Welcome to my blog

This is where I post various musings about wildlife and ecology, observations of interesting species (often invertebrates)
and bits of research that grab my attention. As well as blogging, I undertake professional ecological & wildlife surveys
covering invertebrates, plants, birds, reptiles, amphibians and some mammals, plus habitat assessment and management
. I don't work on planning applications/for developers. The pages on the right will tell you more about my work,
main interests and key projects, and you can follow my academic work here.

Thursday 19 July 2012

Lovely local longhorns

In Britain there are approaching 4,100 species of beetle and some of the most attractive and charismatic of these are the longhorns (Cerambycidae) known for their large size, bright patterns and long antennae. However, although some are strikingly coloured (such as the yellow and black Rutpela maculata), many are actually more sombre blacks and browns. One such species is the 'tawny longhorn' Paracorymbia fulva which I have found at three nearby locations during the last week or so, including my back garden.

Paracorymbia fulva
As you can see, it has yellow-brown elytra with black cut-off tips and is also otherwise black.
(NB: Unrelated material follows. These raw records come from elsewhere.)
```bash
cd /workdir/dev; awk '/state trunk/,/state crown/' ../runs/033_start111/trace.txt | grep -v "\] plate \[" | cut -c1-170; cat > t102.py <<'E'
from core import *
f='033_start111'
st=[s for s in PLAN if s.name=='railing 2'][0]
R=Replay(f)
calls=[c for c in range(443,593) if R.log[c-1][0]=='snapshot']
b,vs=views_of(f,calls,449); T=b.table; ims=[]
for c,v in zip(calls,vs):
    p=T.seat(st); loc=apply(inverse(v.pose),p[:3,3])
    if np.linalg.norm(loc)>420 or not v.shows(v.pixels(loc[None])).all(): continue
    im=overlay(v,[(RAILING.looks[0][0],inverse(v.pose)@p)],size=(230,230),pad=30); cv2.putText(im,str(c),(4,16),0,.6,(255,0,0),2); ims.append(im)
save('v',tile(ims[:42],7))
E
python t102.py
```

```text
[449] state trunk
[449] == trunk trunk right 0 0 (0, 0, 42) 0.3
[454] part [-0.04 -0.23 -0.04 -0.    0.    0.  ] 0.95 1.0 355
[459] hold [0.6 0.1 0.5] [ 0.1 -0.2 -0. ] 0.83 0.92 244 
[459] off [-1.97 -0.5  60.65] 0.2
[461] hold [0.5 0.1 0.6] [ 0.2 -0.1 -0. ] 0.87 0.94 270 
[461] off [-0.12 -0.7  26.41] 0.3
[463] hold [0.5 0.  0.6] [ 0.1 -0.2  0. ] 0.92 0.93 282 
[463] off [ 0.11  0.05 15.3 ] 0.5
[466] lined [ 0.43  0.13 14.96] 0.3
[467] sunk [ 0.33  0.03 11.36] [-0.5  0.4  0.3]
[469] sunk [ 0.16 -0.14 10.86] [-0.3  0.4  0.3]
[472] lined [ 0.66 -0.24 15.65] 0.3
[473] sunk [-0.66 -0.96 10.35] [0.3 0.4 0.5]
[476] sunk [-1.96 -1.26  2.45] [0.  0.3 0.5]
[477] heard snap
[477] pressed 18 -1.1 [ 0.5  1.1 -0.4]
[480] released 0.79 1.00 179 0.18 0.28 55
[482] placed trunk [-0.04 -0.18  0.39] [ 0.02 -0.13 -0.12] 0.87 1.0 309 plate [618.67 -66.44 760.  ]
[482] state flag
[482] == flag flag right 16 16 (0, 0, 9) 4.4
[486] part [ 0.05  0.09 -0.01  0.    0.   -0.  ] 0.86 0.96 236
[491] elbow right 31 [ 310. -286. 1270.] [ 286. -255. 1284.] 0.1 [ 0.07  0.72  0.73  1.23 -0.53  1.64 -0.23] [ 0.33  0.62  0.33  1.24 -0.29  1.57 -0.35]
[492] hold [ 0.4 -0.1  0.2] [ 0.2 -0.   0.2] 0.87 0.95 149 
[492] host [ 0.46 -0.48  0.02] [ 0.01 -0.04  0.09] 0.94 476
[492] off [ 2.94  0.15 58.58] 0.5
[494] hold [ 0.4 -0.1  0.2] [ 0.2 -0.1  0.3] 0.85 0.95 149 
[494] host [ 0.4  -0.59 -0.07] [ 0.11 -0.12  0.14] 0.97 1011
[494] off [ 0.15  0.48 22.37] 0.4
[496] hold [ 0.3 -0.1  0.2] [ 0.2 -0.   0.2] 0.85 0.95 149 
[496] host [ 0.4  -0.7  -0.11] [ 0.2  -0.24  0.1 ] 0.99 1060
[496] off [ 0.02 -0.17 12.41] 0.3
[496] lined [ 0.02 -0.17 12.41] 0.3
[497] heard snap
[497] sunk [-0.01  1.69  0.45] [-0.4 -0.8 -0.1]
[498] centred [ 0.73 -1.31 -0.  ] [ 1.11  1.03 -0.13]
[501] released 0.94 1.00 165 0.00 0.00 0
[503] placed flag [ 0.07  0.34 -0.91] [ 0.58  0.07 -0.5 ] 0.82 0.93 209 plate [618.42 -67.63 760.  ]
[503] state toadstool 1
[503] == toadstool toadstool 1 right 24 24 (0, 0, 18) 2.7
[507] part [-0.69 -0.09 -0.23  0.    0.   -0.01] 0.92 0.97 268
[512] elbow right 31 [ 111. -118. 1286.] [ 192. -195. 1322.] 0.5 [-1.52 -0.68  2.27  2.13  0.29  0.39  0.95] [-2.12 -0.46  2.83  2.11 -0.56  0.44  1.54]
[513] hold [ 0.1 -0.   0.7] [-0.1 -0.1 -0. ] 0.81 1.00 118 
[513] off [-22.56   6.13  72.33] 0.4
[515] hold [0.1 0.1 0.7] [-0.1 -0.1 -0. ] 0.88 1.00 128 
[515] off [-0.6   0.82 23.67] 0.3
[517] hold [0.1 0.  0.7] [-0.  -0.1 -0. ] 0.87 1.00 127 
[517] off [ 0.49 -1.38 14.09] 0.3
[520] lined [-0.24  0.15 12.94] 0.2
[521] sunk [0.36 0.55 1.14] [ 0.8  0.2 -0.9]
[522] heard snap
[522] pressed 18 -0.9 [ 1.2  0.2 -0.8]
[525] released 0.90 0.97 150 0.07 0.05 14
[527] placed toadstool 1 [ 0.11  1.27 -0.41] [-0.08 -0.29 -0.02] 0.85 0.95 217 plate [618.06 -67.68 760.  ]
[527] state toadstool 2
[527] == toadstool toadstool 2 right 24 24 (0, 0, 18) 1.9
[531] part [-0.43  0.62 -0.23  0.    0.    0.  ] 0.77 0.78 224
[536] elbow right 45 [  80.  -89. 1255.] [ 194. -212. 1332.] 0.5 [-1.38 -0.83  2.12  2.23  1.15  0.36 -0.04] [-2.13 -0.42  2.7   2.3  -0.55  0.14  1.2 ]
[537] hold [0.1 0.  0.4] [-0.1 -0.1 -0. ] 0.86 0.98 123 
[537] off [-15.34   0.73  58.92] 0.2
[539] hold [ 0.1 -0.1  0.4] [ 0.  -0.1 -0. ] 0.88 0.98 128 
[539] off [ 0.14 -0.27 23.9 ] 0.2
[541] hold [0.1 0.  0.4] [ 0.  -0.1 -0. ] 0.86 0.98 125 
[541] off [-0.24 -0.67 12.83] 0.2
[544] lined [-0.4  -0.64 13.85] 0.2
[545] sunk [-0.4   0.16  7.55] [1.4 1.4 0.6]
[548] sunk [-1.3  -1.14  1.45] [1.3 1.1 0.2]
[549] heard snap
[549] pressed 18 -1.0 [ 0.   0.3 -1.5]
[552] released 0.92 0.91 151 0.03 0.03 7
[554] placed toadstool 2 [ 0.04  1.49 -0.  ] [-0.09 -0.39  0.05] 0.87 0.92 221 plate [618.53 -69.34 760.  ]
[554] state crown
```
It is very similar to male Anastrangalia sanguinolenta but has a pronotum wider than it is long and with rounded sides (in A. sanguinolenta the pronotum is more slender and less rounded), is 9-14mm long (excluding appendages) and is found in the adult stage between June and August. P. fulva is also interesting for a number of reasons.

Firstly, it is generally described as being associated with broadleaved woodland (e.g. Duff 2007a), but observations suggest that its habitats are more diverse than this. For example, my three recent sightings have been in a suburban garden, rough trackside vegetation and woodland edge while Michael Darby (in Wright 2011) reports that it is associated with chalk grassland in Wiltshire without any woodland or fallen timber.

Secondly, it is considered 'Rare' in the UK as it is listed as a Category 3 Red Data Book species (again e.g. Duff 2007a), but observations by mant recorders suggest that it is more common than this, even if still mainly associated with central and southern England. More widely, it is found across most of Europe, except the north and Turkey (Hoskovec & Rejzek 2007). Given that the northern limit is likely to be due to temperature, its expansion in the UK may be another example of a species spreading due to climate change.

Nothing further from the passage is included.